The low cost solution is just to just slice up your server’s memory into JVMs that are sized to two or three gigabytes of space, and deploy to that. You can do your own linear algebra on those numbers, but that’s a ridiculous number of JVMs floating around, and before you know it, the overhead to manage those five or six hundred JVM processes starts biting into the server’s capacity to actually host your applications, not to mention the administrative headache of trying to troubleshoot misbehaving applications, or digging through a multitude of log files.
A GNU GPL Licensed Solution to the JVMs Scalability Problems?
There are commercial solutions available, but perhaps the brightest light to shine on this industry-wide problem is Azul System’s Open Initiative for Improving Managed Runtimes. This managed runtime initiative, and more specifically, the OpenJDK managed runtime project (“MRI-J”), promises to deliver a GNU GPL licensed solution to this Java runtime problem.

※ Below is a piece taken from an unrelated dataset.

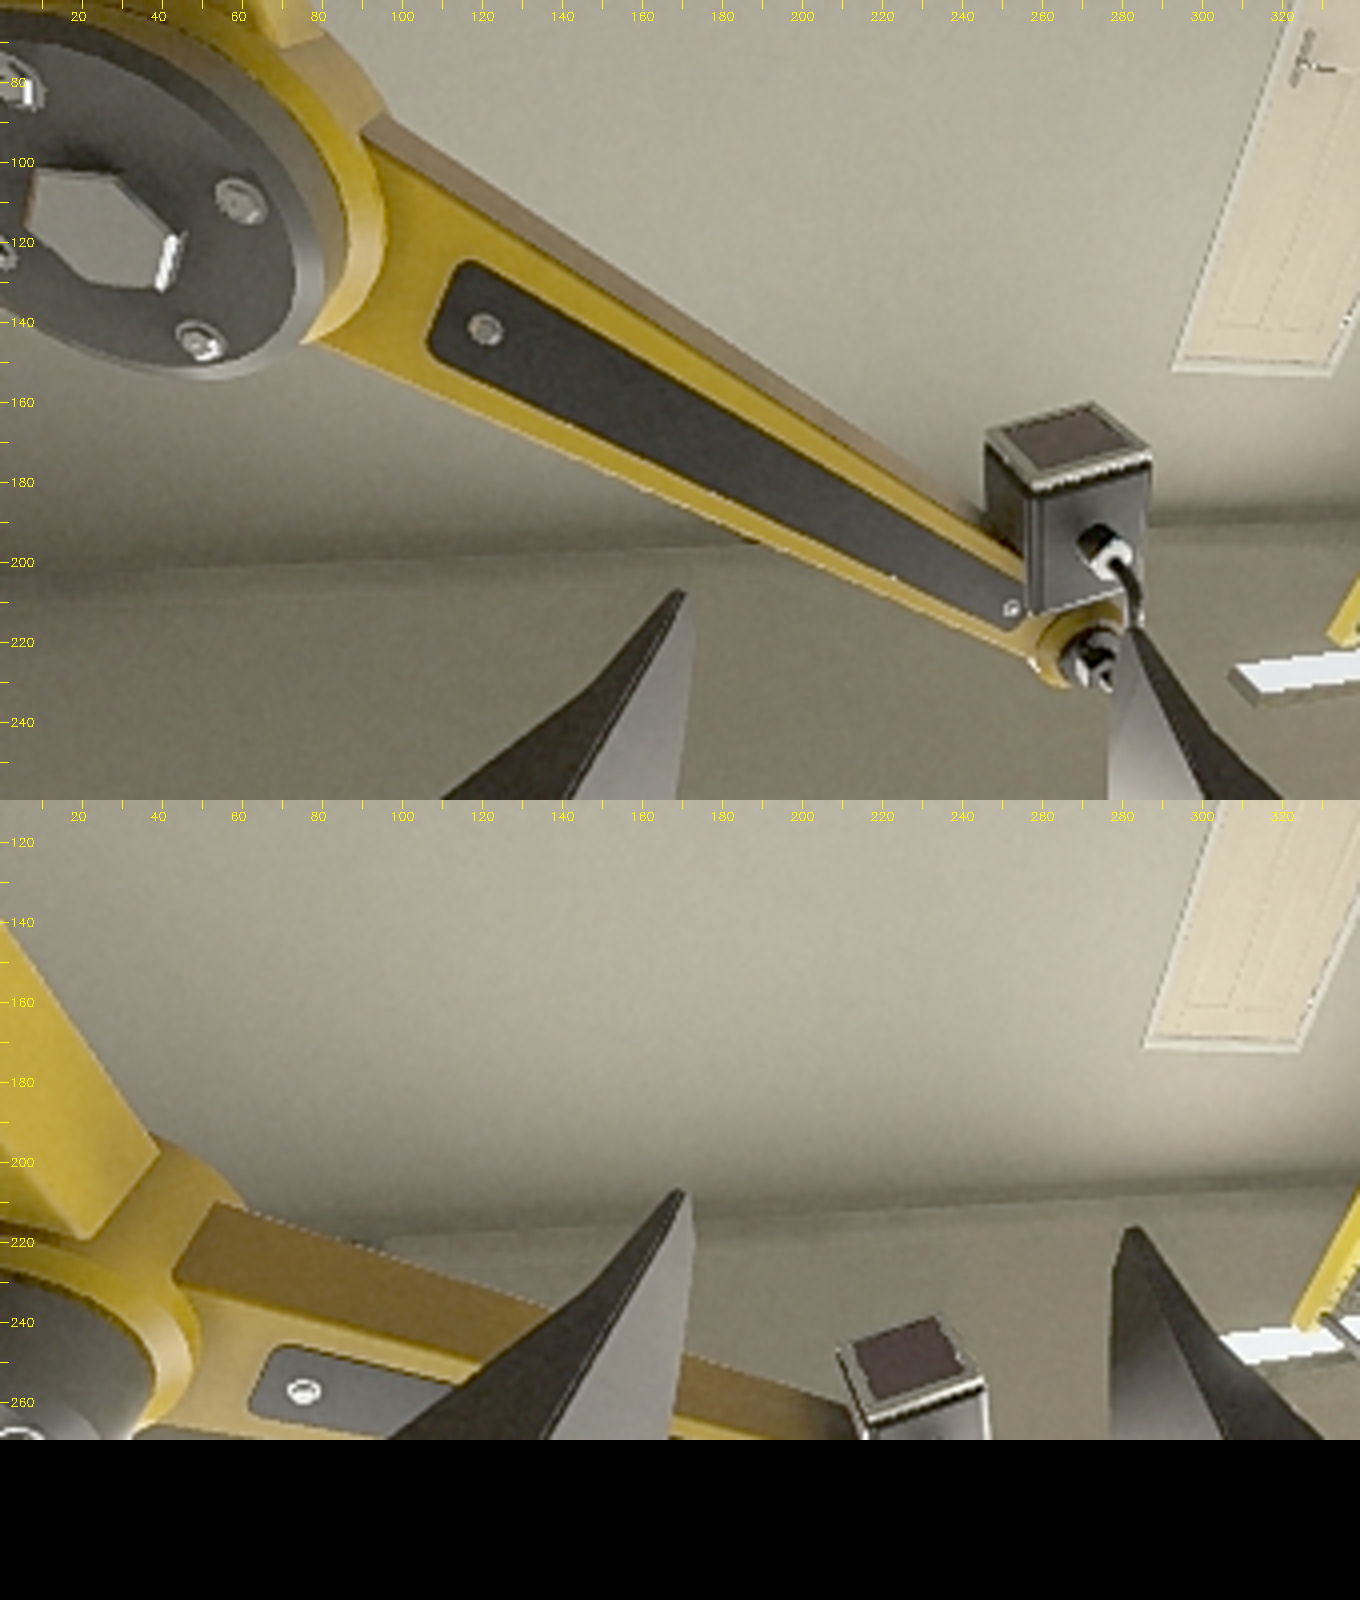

“The enhanced OpenJDK runtime project demonstrates how highly optimized modules working in concert across enhanced interfaces in the system stack can achieve dramatic performance and scalability improvements. The first release (version 0.9) includes a fully functional Java Virtual Machine (JVM) based on an enhanced version of OpenJDK 6. Core capabilities of JVM include pauseless garbage collection and two orders of magnitude (100x) increase in object allocation rate (and supported heap size) for dramatically improved scalability and consistency.”
It’s a bold and ambitious project, and it’s already grabbed the attention and approval of the currently unemployed, Father of Java, James Gosling. "I’m excited about the Managed Runtime Initiative and the contribution Azul is making to the Open Source community,” said James Gosling. “This Initiative will serve to bring new functionality to the systems stack, freeing managed runtimes to continue their growth and evolution."
Of course, the managed runtime initiative is new, having only been released this June of 2010. But it does address the real problem of the scalability of Java runtimes and environments, which is essential if we are going to be able to effectively leverage the benefits of the hardware that is available to our modern Java based applications.